KiWiChoco
KiWiChoco

Reputation: 53

Why is there a speed difference when slicing a pandas dataframe?

I am slicing a large amount of dataframes over time.

However, the run times of the two codes below show a big difference.

code1.

for i in city_list:
     from_line = df[(df['Timestamp']==time_from) 
                               & (df['city']==i)]
     to_line = df[(df['Timestamp']==time_to) 
                               & (df['city']==i)]

     value1 = len(from_line['Value'])
     value2 = len(to_line['Value'])
     ...
     ...

code2.

for i in city_list:

     from_line_sub = df[df['Timestamp']==time_from]
     from_line = from_line_sub[from_line_sub['city']==i]

     to_line_sub = df[df['Timestamp']==time_to)]                           
     to_line = to_line_sub[to_line_sub['city']==i]

     value1 = len(from_line['Value'])
     value2 = len(to_line['Value'])
     ...
     ...

Code1 takes over an hour, while code2 takes just over 20 minutes.

I think the result of slicing is the same, but what is the reason for this speed difference?

This speed difference can be seen not only with == condition, but also with > and < conditions.

Maybe I am missing something?

Thanks for reading this far.

Upvotes: 1

Views: 238

Answers (2)

otromas
otromas

Reputation: 159

Have you tried filtering in another order?

How long does code2 take with this modification?

for i in city_list:
 
 df_t = df[df['city']==i]  # filter only one time by each city

 from_line = df_t[df_t['Timestamp']==time_from]
                       
 to_line = df_t[df_t['Timestamp']==time_to]
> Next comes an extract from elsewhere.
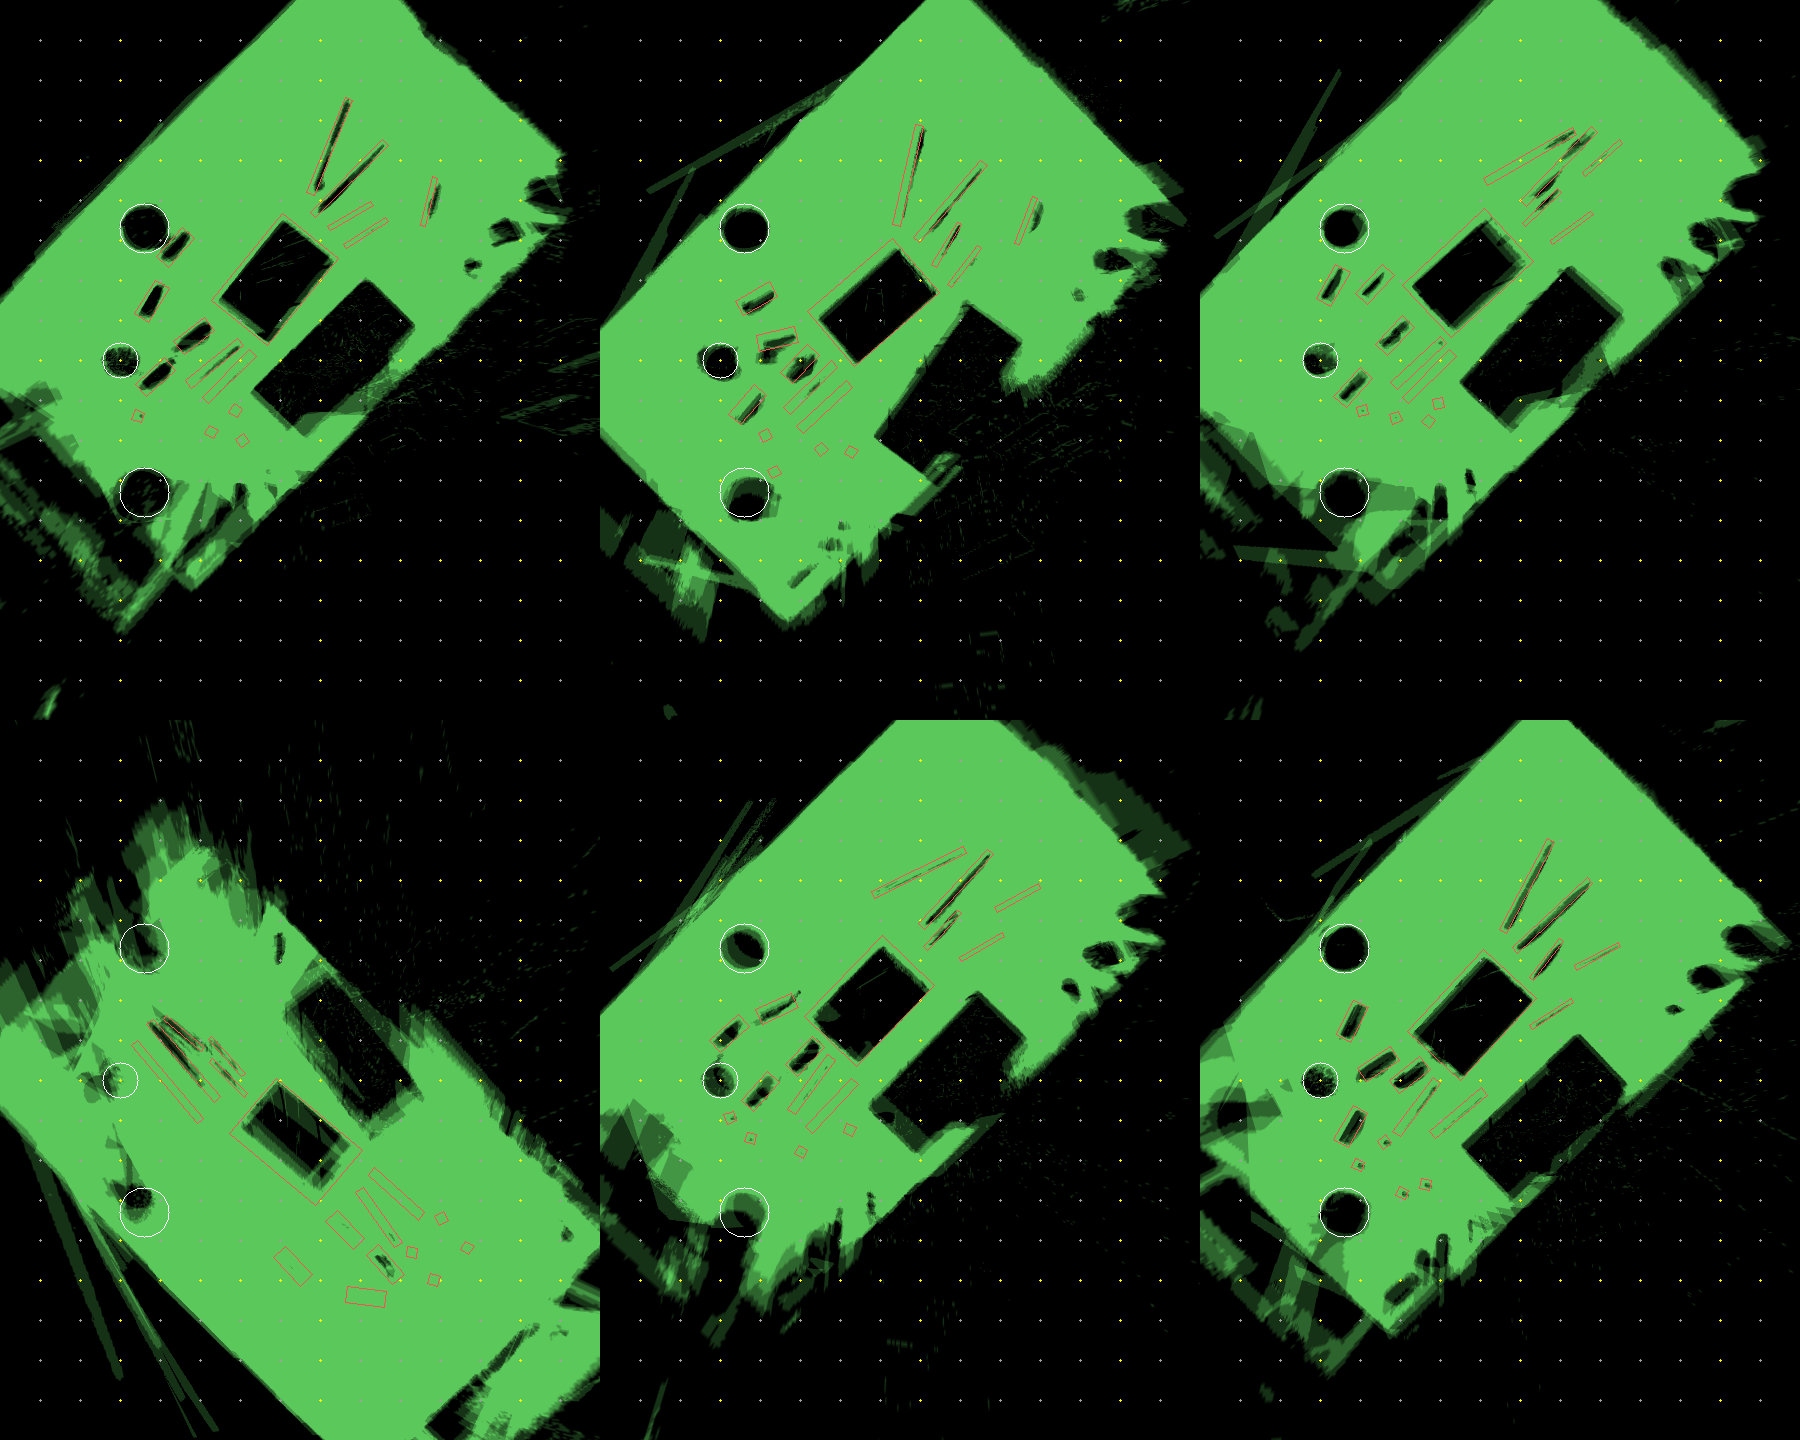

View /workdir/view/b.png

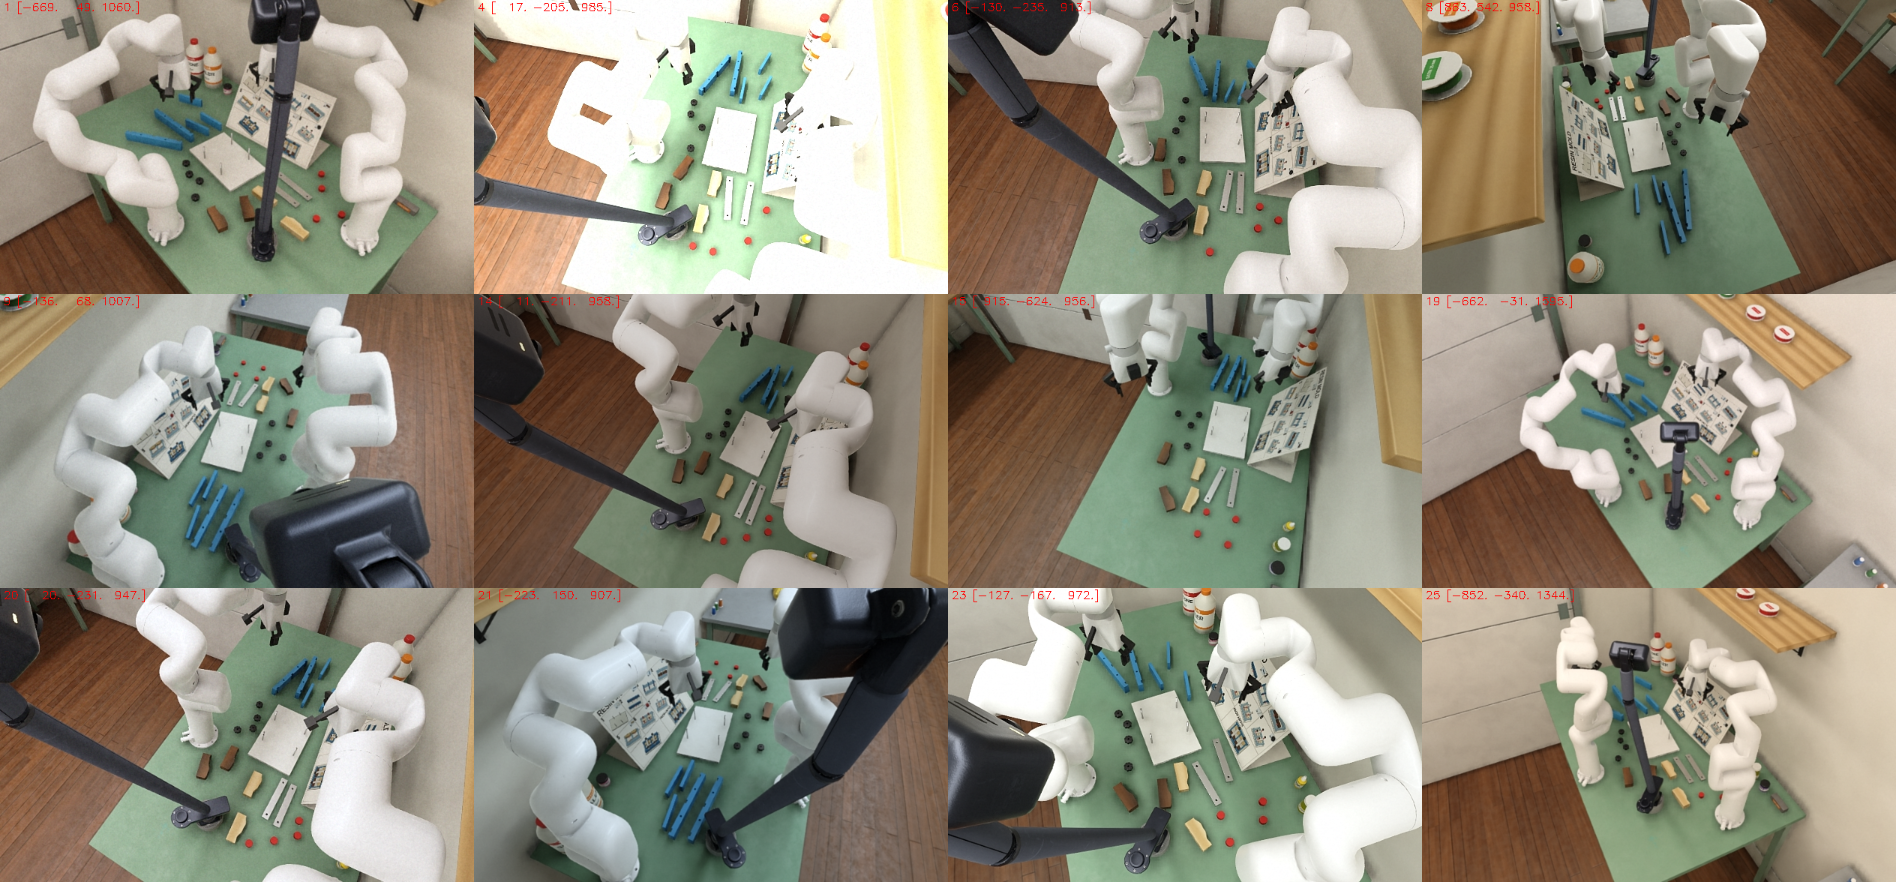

 value1 = len(from_line['Value'])
 value2 = len(to_line['Value'])
 ...

Upvotes: 1

Bill the Lizard
Bill the Lizard

Reputation: 405755

It looks like this is because the line

from_line = df[(df['Timestamp']==time_from) & (df['city']==i)]

is not short-circuiting on the & operator, like you'd expect. That means it's evaluating both conditions for every row in df to return the rows where both conditions are True.

In the second example, this line

from_line_sub = df[df['Timestamp']==time_from]

is returning a smaller subset of the original dataframe (presumably much smaller, given the execution time difference), then the second condition is only applied to that subset of results in the next line.


Here's an example that shows short-circuiting does not work as expected.

import pandas as pd

df = pd.DataFrame({'A': pd.Series([1, 2, 3], dtype=object),
                   'B': pd.Series([4, 5, 0], dtype=object)})

a1 = df[(df['A'] == 1) & (1 / df['B'] == 0.25)]
print(a1)

If the & operator were short-circuiting the second condition, you'd expect the 1 / df['B'] to be evaluated only for the first row (where df['A'] == 1), and only that row would be printed. This code throws a ZeroDivisionError: division by zero error though, so the second condition must be evaluated for all rows.